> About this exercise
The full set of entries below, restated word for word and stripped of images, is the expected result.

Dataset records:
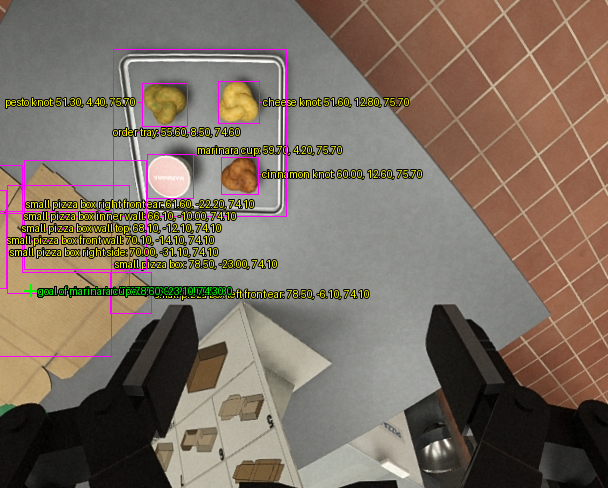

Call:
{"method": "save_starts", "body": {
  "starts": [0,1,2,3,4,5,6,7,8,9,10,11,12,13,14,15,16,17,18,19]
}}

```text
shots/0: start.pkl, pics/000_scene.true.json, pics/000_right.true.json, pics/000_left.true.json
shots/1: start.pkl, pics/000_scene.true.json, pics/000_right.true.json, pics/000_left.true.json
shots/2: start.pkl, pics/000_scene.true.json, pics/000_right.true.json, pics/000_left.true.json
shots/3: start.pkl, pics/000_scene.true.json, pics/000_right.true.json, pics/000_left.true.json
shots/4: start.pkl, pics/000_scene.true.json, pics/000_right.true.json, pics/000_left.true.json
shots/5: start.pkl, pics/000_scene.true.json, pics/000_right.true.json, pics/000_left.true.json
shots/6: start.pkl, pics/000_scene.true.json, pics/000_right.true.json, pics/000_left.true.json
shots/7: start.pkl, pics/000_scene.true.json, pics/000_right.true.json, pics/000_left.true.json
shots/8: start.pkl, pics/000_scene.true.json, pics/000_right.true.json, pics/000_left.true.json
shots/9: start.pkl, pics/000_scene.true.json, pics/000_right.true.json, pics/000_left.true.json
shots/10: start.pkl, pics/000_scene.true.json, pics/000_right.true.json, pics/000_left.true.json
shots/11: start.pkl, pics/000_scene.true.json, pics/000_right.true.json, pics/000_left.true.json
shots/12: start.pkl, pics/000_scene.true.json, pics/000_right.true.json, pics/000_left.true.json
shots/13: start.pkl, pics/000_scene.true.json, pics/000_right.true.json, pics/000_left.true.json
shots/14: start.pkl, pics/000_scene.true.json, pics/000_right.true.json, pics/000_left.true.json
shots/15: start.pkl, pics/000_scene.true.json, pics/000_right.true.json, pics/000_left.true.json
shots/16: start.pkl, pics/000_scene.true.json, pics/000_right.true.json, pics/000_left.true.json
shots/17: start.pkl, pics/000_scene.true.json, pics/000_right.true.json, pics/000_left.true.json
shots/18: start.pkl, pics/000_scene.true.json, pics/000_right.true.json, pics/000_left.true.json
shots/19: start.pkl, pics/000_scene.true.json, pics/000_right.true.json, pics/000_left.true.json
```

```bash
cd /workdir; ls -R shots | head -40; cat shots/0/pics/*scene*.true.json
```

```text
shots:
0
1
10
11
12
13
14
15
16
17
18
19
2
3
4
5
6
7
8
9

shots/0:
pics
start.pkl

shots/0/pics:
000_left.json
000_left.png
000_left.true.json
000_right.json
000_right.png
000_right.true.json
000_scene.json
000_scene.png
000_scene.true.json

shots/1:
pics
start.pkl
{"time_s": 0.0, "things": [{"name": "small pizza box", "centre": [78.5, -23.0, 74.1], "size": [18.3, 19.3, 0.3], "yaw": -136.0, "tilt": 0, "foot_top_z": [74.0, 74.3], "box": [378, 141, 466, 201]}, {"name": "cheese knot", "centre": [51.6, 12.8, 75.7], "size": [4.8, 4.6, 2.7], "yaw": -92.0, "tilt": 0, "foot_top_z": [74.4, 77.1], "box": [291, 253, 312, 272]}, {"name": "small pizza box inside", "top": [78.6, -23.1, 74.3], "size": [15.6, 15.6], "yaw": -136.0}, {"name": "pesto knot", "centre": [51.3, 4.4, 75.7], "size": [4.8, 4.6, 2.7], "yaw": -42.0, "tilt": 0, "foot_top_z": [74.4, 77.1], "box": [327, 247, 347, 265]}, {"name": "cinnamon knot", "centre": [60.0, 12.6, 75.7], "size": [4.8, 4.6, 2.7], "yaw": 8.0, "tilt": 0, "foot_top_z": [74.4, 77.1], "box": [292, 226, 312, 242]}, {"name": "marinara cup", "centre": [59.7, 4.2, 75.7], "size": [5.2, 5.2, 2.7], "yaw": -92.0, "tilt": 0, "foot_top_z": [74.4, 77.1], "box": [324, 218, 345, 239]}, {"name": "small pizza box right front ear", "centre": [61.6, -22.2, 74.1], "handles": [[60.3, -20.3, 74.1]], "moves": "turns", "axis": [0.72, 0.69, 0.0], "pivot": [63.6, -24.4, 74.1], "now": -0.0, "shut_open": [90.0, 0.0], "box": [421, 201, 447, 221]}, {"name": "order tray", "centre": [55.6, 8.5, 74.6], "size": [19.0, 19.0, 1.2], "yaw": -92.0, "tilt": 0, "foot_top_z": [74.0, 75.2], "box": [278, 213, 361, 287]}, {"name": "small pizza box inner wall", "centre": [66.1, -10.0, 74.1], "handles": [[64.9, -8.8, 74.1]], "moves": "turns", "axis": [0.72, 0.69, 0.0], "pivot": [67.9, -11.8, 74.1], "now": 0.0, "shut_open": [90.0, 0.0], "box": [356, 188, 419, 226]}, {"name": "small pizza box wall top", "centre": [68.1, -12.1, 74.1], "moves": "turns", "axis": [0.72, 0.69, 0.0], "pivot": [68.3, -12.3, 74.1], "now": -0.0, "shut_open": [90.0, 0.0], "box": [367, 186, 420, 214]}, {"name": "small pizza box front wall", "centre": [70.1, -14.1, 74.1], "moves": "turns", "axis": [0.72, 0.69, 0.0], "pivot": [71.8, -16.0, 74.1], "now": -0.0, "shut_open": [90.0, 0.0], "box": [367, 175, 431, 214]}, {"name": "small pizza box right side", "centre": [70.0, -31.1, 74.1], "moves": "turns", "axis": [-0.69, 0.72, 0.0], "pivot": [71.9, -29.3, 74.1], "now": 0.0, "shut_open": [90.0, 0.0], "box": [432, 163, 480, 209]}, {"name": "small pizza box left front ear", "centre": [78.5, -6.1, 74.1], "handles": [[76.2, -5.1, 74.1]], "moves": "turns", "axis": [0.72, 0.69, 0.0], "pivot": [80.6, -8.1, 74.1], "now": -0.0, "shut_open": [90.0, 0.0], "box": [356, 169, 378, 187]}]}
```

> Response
Call:
{"method": "save_starts", "body": {
  "starts": [0,1,2,3,4,5,6,7,8,9,10,11,12,13,14,15,16,17,18,19]
}}

```text
shots/0: start.pkl, pics/000_scene.true.json, pics/000_right.true.json, pics/000_left.true.json
shots/1: start.pkl, pics/000_scene.true.json, pics/000_right.true.json, pics/000_left.true.json
shots/2: start.pkl, pics/000_scene.true.json, pics/000_right.true.json, pics/000_left.true.json
shots/3: start.pkl, pics/000_scene.true.json, pics/000_right.true.json, pics/000_left.true.json
shots/4: start.pkl, pics/000_scene.true.json, pics/000_right.true.json, pics/000_left.true.json
shots/5: start.pkl, pics/000_scene.true.json, pics/000_right.true.json, pics/000_left.true.json
shots/6: start.pkl, pics/000_scene.true.json, pics/000_right.true.json, pics/000_left.true.json
shots/7: start.pkl, pics/000_scene.true.json, pics/000_right.true.json, pics/000_left.true.json
shots/8: start.pkl, pics/000_scene.true.json, pics/000_right.true.json, pics/000_left.true.json
shots/9: start.pkl, pics/000_scene.true.json, pics/000_right.true.json, pics/000_left.true.json
shots/10: start.pkl, pics/000_scene.true.json, pics/000_right.true.json, pics/000_left.true.json
shots/11: start.pkl, pics/000_scene.true.json, pics/000_right.true.json, pics/000_left.true.json
shots/12: start.pkl, pics/000_scene.true.json, pics/000_right.true.json, pics/000_left.true.json
shots/13: start.pkl, pics/000_scene.true.json, pics/000_right.true.json, pics/000_left.true.json
shots/14: start.pkl, pics/000_scene.true.json, pics/000_right.true.json, pics/000_left.true.json
shots/15: start.pkl, pics/000_scene.true.json, pics/000_right.true.json, pics/000_left.true.json
shots/16: start.pkl, pics/000_scene.true.json, pics/000_right.true.json, pics/000_left.true.json
shots/17: start.pkl, pics/000_scene.true.json, pics/000_right.true.json, pics/000_left.true.json
shots/18: start.pkl, pics/000_scene.true.json, pics/000_right.true.json, pics/000_left.true.json
shots/19: start.pkl, pics/000_scene.true.json, pics/000_right.true.json, pics/000_left.true.json
```

```bash
cd /workdir; ls -R shots | head -40; cat shots/0/pics/*scene*.true.json
```

```text
shots:
0
1
10
11
12
13
14
15
16
17
18
19
2
3
4
5
6
7
8
9

shots/0:
pics
start.pkl

shots/0/pics:
000_left.json
000_left.png
000_left.true.json
000_right.json
000_right.png
000_right.true.json
000_scene.json
000_scene.png
000_scene.true.json

shots/1:
pics
start.pkl
{"time_s": 0.0, "things": [{"name": "small pizza box", "centre": [78.5, -23.0, 74.1], "size": [18.3, 19.3, 0.3], "yaw": -136.0, "tilt": 0, "foot_top_z": [74.0, 74.3], "box": [378, 141, 466, 201]}, {"name": "cheese knot", "centre": [51.6, 12.8, 75.7], "size": [4.8, 4.6, 2.7], "yaw": -92.0, "tilt": 0, "foot_top_z": [74.4, 77.1], "box": [291, 253, 312, 272]}, {"name": "small pizza box inside", "top": [78.6, -23.1, 74.3], "size": [15.6, 15.6], "yaw": -136.0}, {"name": "pesto knot", "centre": [51.3, 4.4, 75.7], "size": [4.8, 4.6, 2.7], "yaw": -42.0, "tilt": 0, "foot_top_z": [74.4, 77.1], "box": [327, 247, 347, 265]}, {"name": "cinnamon knot", "centre": [60.0, 12.6, 75.7], "size": [4.8, 4.6, 2.7], "yaw": 8.0, "tilt": 0, "foot_top_z": [74.4, 77.1], "box": [292, 226, 312, 242]}, {"name": "marinara cup", "centre": [59.7, 4.2, 75.7], "size": [5.2, 5.2, 2.7], "yaw": -92.0, "tilt": 0, "foot_top_z": [74.4, 77.1], "box": [324, 218, 345, 239]}, {"name": "small pizza box right front ear", "centre": [61.6, -22.2, 74.1], "handles": [[60.3, -20.3, 74.1]], "moves": "turns", "axis": [0.72, 0.69, 0.0], "pivot": [63.6, -24.4, 74.1], "now": -0.0, "shut_open": [90.0, 0.0], "box": [421, 201, 447, 221]}, {"name": "order tray", "centre": [55.6, 8.5, 74.6], "size": [19.0, 19.0, 1.2], "yaw": -92.0, "tilt": 0, "foot_top_z": [74.0, 75.2], "box": [278, 213, 361, 287]}, {"name": "small pizza box inner wall", "centre": [66.1, -10.0, 74.1], "handles": [[64.9, -8.8, 74.1]], "moves": "turns", "axis": [0.72, 0.69, 0.0], "pivot": [67.9, -11.8, 74.1], "now": 0.0, "shut_open": [90.0, 0.0], "box": [356, 188, 419, 226]}, {"name": "small pizza box wall top", "centre": [68.1, -12.1, 74.1], "moves": "turns", "axis": [0.72, 0.69, 0.0], "pivot": [68.3, -12.3, 74.1], "now": -0.0, "shut_open": [90.0, 0.0], "box": [367, 186, 420, 214]}, {"name": "small pizza box front wall", "centre": [70.1, -14.1, 74.1], "moves": "turns", "axis": [0.72, 0.69, 0.0], "pivot": [71.8, -16.0, 74.1], "now": -0.0, "shut_open": [90.0, 0.0], "box": [367, 175, 431, 214]}, {"name": "small pizza box right side", "centre": [70.0, -31.1, 74.1], "moves": "turns", "axis": [-0.69, 0.72, 0.0], "pivot": [71.9, -29.3, 74.1], "now": 0.0, "shut_open": [90.0, 0.0], "box": [432, 163, 480, 209]}, {"name": "small pizza box left front ear", "centre": [78.5, -6.1, 74.1], "handles": [[76.2, -5.1, 74.1]], "moves": "turns", "axis": [0.72, 0.69, 0.0], "pivot": [80.6, -8.1, 74.1], "now": -0.0, "shut_open": [90.0, 0.0], "box": [356, 169, 378, 187]}]}
```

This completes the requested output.